M&Aのアドバイザリー契約の内容や手順・注意点を徹底解説

M&Aをする場合には、アドバイザーに依頼する企業も多いです。アドバイザーに依頼することで、M&Aに対してさまざまな業務をしてもらえます。
依頼を行う際は、企業とアドバイザーの間で、アドバイザリー契約をする必要があります。ここではM&Aのアドバイザリー契約の内容や手順・注意点などを徹底解説します。

■M&Aのアドバイザリー契約とは

アドバイザリー契約の内容や手順・注意点を見ていく前に、はじめにM&Aのアドバイザリー契約とはどのようなものかを見ていきましょう。

 

M&Aのアドバイザリー契約とは、経営者とM&Aのアドバイザーなどとの間でM&Aで行う業務の内容などについて契約することです。
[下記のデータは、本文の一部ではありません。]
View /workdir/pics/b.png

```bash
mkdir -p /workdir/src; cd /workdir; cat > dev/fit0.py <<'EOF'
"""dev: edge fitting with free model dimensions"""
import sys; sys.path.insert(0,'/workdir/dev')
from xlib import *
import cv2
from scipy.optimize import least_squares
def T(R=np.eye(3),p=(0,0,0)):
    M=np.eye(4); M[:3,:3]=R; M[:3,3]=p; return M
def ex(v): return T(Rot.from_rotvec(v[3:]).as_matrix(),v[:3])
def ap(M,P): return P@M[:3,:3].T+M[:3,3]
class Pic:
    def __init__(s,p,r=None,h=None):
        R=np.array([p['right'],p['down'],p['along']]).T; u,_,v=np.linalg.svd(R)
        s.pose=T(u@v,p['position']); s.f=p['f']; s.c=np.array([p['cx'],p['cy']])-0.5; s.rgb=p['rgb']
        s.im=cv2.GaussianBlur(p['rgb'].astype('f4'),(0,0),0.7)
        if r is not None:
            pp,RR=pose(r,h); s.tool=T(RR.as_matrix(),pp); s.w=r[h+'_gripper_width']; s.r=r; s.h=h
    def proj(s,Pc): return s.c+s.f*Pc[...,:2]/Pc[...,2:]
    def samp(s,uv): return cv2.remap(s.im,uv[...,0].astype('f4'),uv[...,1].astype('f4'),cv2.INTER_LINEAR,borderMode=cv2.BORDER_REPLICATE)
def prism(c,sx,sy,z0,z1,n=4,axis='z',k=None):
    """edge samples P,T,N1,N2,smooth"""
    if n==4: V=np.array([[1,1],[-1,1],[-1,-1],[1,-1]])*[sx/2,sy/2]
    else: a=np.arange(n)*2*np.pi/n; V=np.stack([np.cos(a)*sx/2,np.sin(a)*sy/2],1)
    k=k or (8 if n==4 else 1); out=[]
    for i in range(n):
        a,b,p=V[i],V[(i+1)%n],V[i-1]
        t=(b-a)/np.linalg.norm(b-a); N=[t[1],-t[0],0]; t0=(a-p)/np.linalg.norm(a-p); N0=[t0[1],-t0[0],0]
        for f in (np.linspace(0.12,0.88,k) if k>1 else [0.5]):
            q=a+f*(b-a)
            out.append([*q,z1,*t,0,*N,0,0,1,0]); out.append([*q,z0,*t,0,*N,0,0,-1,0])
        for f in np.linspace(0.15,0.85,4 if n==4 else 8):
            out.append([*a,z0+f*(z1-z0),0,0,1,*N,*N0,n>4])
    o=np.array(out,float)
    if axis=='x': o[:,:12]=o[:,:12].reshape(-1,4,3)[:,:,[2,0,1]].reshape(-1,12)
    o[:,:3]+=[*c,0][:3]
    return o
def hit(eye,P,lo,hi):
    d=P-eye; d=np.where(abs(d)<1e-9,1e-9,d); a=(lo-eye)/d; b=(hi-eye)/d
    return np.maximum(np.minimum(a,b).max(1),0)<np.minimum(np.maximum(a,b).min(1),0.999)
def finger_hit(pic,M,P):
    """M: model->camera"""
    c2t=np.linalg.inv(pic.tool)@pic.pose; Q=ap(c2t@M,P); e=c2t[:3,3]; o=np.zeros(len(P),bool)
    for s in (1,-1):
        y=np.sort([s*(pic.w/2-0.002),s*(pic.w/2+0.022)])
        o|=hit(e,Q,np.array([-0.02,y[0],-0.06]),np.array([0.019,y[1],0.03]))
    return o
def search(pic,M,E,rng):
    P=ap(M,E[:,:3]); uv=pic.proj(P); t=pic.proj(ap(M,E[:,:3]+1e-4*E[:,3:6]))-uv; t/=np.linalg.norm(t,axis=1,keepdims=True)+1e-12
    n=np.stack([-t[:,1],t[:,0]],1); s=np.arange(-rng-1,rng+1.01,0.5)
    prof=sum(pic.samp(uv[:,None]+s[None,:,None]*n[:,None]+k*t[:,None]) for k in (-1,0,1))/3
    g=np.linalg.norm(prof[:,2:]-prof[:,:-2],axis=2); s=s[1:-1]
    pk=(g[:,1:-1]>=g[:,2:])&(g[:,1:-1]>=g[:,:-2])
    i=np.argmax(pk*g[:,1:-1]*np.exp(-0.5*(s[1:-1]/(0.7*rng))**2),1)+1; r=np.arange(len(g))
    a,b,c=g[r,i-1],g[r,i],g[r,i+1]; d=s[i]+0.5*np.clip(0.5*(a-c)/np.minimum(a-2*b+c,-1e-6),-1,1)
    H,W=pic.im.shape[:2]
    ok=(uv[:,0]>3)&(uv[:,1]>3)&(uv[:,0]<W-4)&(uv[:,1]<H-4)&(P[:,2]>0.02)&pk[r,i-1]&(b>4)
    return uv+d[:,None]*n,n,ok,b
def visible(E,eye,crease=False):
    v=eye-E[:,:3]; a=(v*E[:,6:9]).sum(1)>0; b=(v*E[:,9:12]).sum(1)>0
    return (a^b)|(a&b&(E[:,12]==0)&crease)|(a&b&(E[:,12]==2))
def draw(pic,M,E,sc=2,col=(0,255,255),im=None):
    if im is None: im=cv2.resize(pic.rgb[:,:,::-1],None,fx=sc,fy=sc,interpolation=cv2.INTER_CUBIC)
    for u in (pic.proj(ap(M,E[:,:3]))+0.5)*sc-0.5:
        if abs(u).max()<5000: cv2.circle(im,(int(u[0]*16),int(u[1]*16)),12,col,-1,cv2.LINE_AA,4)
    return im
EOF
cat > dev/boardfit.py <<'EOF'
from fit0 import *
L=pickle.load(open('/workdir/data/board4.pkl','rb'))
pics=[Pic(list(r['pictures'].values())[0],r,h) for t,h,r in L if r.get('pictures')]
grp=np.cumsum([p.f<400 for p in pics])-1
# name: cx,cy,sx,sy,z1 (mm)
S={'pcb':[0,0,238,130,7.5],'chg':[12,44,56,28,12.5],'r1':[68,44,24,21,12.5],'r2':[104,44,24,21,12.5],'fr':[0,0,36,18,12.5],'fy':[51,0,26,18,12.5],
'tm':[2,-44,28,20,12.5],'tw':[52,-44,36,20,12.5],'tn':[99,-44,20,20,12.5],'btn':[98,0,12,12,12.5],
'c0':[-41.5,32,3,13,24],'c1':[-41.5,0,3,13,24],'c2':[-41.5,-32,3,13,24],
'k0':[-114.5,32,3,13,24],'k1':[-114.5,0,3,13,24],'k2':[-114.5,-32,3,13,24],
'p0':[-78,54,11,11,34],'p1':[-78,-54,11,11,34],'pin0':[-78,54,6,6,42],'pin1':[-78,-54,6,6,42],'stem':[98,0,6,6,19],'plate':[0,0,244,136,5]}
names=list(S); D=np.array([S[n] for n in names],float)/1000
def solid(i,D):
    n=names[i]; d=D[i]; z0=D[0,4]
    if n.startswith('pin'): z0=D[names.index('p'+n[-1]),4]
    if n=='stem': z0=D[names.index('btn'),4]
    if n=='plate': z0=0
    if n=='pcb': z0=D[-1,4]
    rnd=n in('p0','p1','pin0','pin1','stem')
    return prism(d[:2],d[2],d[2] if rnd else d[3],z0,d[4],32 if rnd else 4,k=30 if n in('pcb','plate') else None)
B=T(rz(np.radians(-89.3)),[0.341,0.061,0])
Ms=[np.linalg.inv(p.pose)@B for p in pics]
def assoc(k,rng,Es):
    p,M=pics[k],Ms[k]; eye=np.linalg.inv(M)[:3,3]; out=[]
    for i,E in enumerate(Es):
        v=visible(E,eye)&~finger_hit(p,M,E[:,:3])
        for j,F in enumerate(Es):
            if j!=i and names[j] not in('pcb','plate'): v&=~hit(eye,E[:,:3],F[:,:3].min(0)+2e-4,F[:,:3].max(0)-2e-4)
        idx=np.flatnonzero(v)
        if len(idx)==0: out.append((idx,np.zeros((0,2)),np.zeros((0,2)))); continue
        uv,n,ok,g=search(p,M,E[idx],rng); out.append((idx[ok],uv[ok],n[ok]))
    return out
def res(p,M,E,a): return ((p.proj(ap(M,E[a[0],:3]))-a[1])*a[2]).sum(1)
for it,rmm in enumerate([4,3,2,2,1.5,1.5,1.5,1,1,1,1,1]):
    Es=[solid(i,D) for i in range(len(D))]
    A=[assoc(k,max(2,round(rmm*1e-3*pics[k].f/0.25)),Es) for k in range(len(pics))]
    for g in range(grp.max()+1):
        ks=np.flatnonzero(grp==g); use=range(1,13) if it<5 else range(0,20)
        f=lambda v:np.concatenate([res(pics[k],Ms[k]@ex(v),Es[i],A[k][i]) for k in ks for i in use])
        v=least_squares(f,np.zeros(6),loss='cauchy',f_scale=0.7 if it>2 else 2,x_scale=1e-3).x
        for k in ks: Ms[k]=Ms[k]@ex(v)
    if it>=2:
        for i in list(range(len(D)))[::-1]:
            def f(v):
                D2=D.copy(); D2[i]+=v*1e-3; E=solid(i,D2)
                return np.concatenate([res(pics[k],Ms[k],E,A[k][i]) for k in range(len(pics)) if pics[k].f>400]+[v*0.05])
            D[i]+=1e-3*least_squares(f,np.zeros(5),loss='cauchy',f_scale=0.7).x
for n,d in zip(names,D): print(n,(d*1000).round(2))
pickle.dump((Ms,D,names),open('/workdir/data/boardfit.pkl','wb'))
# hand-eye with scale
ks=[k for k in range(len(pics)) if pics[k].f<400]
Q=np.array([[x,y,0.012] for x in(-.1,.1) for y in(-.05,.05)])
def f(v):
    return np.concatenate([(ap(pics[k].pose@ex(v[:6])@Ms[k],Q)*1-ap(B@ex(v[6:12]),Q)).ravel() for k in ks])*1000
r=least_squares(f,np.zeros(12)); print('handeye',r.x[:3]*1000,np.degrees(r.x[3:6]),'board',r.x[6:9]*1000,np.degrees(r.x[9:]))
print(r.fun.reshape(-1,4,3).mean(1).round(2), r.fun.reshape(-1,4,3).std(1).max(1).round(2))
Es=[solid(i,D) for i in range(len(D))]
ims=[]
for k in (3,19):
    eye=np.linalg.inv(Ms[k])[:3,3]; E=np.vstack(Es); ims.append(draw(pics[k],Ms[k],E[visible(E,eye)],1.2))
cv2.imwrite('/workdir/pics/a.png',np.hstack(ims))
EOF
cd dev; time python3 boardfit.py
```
M&Aのアドバイザーとは、M&Aの成功のために働く専門家で、M&Aの手続き全般についてをサポートします。

 

M&Aのアドバイザリー契約と似ているものに、コンサルティング契約や仲介契約があります。M&Aのアドバイザリー契約とコンサルティング契約との違いは、M&Aのアドバイザリー契約がM&Aを成約するための業務を全般的にサポートする契約であるのに対し、M&Aのコンサルティング契約は、M&Aに関する特定の課題に対し、専門知識を生かして解決に導くことを目的とする契約です。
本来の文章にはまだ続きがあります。